Tyreek Hill praises Tua Tagovailoa ahead of key season for Dolphins QB
In an eventful NFL offseason, few teams made a splash as large as the Miami Dolphins.
Miami provided Tua Tagovailoa with the most elite of receivers to play catch with in Tyreek Hill, shipping five draft picks to Kansas City in exchange for “Cheetah.”
Tagovailoa has had an inconsistent start to his professional career, partly due to injuries and partly due to a lack of offensive weapons in South Beach. But Hill’s championship pedigree figures to help Tagovailoa and the Dolphins reverse course.
Still, being in Miami alongside the former Alabama QB took some getting used to for Hill, which he admitted this week when meeting with the media.
“At first, I thought it was going to be something crazy, the ball going all over the place,” Hill said of taking the field with Tagovailoa after spending the last four seasons alongside Patrick Mahomes. “But Tua actually has probably one of the prettiest balls I’ve ever caught in my life. It’s very catchable.
“I don’t want to continue because the more I talk, the more it sounds weird. Tua is a very accurate quarterback. That’s all I’m going to say.”
Still, Hill continued his praise of Tagovailoa.
“I just feel like football is all about confidence, and I’m very confident in my quarterback,” Hill said. “So I just feel like if I’m able to help him get all the confidence in the world and push other guys to push that confidence into him, then the sky’s the limit for the guy because he’s a heck of a talent.”

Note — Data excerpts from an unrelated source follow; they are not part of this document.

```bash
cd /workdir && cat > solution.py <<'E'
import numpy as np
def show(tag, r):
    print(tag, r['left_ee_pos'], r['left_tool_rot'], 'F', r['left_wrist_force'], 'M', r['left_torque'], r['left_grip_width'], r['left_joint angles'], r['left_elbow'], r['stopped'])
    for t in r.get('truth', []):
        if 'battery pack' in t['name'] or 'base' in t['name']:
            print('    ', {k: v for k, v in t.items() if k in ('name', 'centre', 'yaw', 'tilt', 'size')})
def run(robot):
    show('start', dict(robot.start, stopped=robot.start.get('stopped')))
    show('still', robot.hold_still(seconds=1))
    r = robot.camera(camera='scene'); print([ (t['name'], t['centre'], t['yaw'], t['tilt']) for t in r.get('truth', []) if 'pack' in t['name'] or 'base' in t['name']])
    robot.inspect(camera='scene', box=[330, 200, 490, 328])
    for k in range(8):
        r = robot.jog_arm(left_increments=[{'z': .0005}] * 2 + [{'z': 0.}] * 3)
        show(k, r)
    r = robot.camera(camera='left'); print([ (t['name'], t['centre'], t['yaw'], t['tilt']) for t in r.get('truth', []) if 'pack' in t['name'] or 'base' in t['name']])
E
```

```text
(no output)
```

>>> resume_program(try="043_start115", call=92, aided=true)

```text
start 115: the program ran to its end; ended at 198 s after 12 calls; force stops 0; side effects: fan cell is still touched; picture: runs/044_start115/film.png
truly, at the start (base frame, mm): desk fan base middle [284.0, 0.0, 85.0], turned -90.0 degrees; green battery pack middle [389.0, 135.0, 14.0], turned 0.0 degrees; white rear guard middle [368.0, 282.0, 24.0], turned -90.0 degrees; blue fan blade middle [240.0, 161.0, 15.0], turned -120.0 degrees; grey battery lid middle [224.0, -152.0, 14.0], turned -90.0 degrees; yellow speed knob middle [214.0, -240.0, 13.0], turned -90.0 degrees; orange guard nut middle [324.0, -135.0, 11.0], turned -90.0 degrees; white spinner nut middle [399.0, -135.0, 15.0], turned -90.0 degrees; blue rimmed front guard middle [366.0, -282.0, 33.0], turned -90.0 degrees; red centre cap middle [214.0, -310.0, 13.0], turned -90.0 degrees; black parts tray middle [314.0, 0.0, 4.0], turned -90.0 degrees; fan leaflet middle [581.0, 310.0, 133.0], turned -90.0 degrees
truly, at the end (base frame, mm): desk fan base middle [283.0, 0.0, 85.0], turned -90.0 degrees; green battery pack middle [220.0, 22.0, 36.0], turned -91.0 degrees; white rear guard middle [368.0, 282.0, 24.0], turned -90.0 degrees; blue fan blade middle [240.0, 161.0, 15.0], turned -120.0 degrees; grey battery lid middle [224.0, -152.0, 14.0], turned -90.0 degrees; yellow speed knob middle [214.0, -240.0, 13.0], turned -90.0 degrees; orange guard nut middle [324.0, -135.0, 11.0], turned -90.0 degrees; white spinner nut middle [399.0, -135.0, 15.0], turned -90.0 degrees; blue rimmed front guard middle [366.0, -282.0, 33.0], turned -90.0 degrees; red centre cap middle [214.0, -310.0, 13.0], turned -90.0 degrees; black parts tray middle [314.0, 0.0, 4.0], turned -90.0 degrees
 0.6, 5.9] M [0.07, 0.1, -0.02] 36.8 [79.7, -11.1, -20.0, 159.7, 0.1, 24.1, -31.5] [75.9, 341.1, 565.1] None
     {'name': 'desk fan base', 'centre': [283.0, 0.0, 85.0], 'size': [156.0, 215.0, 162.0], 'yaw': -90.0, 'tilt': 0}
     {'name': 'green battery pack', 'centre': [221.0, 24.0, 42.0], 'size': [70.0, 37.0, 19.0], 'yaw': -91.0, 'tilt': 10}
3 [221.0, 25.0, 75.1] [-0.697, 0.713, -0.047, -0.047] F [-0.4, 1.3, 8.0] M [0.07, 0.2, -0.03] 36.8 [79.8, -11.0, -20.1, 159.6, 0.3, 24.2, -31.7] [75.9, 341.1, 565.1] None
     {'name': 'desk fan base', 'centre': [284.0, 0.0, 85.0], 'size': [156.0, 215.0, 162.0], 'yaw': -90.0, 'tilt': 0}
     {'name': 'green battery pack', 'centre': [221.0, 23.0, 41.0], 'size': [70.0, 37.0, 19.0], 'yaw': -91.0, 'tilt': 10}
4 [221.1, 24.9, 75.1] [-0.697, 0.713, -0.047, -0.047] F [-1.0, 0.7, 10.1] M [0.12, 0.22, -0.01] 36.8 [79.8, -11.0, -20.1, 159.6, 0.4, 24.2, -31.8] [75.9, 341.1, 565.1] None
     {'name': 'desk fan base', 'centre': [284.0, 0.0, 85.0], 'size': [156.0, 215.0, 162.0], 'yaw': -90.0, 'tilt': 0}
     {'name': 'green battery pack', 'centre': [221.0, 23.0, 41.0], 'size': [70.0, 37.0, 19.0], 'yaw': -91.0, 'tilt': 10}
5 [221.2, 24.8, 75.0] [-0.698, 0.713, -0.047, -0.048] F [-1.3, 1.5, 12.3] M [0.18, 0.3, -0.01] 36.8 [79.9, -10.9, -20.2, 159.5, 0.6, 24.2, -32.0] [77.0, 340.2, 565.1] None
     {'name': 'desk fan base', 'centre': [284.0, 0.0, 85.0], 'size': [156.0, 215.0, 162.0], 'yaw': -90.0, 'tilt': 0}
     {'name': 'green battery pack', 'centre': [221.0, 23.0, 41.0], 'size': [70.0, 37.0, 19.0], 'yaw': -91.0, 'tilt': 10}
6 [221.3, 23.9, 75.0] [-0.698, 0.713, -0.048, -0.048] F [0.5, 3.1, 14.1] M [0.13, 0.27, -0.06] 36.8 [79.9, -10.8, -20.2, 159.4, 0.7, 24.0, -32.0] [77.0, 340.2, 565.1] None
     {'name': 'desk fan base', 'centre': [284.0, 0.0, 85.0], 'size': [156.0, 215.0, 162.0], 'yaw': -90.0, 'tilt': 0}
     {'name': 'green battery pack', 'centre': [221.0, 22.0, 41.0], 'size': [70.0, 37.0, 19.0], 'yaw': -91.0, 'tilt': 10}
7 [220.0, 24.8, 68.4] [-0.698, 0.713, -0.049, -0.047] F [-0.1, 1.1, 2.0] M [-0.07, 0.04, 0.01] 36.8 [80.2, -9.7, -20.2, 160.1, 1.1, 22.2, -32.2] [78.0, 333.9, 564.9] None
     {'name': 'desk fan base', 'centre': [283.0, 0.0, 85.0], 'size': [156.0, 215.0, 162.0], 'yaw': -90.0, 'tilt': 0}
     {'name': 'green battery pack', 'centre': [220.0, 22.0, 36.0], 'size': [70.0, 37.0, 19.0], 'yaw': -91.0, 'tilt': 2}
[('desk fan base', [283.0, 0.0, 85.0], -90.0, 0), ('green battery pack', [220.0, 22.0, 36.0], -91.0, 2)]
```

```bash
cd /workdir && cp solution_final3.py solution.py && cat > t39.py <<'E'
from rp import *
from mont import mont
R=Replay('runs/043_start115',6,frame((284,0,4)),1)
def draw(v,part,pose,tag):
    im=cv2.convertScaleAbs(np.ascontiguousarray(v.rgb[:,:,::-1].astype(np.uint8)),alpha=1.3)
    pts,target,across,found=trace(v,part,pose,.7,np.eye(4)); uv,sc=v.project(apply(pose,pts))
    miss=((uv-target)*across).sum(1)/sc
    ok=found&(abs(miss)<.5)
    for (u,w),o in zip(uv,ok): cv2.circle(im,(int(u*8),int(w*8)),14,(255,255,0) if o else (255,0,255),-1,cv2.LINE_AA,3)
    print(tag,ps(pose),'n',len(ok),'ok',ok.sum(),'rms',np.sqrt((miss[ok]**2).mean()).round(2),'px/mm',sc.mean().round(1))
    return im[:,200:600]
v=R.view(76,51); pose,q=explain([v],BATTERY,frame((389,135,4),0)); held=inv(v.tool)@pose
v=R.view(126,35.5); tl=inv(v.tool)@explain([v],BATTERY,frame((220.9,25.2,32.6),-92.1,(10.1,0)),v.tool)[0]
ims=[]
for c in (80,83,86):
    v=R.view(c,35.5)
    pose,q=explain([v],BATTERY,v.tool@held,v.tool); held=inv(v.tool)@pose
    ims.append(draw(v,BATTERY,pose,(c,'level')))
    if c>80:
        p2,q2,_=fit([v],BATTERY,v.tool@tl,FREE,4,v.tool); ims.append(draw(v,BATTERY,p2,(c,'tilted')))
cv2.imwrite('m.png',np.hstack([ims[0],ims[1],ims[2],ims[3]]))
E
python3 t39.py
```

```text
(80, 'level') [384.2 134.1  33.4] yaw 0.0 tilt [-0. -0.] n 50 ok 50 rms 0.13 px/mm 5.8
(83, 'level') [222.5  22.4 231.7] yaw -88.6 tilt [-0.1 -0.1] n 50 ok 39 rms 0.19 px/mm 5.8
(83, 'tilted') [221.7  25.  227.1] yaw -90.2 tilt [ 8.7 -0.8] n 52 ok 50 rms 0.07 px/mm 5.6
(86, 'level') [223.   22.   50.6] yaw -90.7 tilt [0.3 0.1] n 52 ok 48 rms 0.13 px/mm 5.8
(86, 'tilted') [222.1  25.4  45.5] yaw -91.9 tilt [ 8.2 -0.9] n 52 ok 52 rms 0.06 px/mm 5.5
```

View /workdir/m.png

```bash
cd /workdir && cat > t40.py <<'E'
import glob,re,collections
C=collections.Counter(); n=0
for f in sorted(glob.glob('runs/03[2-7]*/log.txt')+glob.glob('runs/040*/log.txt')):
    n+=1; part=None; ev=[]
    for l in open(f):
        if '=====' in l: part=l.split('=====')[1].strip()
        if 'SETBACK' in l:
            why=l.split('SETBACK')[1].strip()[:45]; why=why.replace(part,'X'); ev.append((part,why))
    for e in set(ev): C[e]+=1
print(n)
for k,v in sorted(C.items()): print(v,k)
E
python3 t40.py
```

Hill has proven himself in the NFL. In addition to helping the Chiefs win Super Bowl LIV, he is a six-time Pro Bowler, three-time first-team All-Pro selection, and was named to the NFL 2010s All-Decade Team.
Conversely, Tagovailoa is still trying to make his mark.
Last season, despite missing four games, Tagovailoa threw for 2,653 yards and completed 67.8% of his passes, throwing 16 touchdowns and ten interceptions. That was after a rookie season in which he threw for 1,814 yards, 11 touchdowns and five interceptions in nine starts, completing 64.1% of his passes.
On Wednesday, Nick Wright discussed Hill’s comments, which seem to allude to the idea that the football world might be sleeping on Tagovailoa, a sentiment that Wright didn’t agree with.
“Guys, we know that he can’t throw the ball further than 35 yards,” Wright said. “I watch him play and it looks like he’s playing 500 in the schoolyard, throwing little pop flys.”
Chris Broussard felt the opposite, expressing his optimism that Tagovailoa’s performance will improve with time, especially with Hill in his receiving corps.
“He’s only started 21 games — that’s not even a season and a half,” Broussard said. “Oh, and in those 21 games, the first season, he was coming off a horrific hip injury. He had a receiving corps that was pedestrian at best. And in the last two years, he had one of the three, maybe five worst offensive lines in football.
“Oh, and in those 21 starts, he goes 13-8!”
While Miami might have suffered from lack of talent on the offensive side over the past two years, that issue has apparently been addressed — meaning Tagovailoa will surely be expected to put together a winning season once again.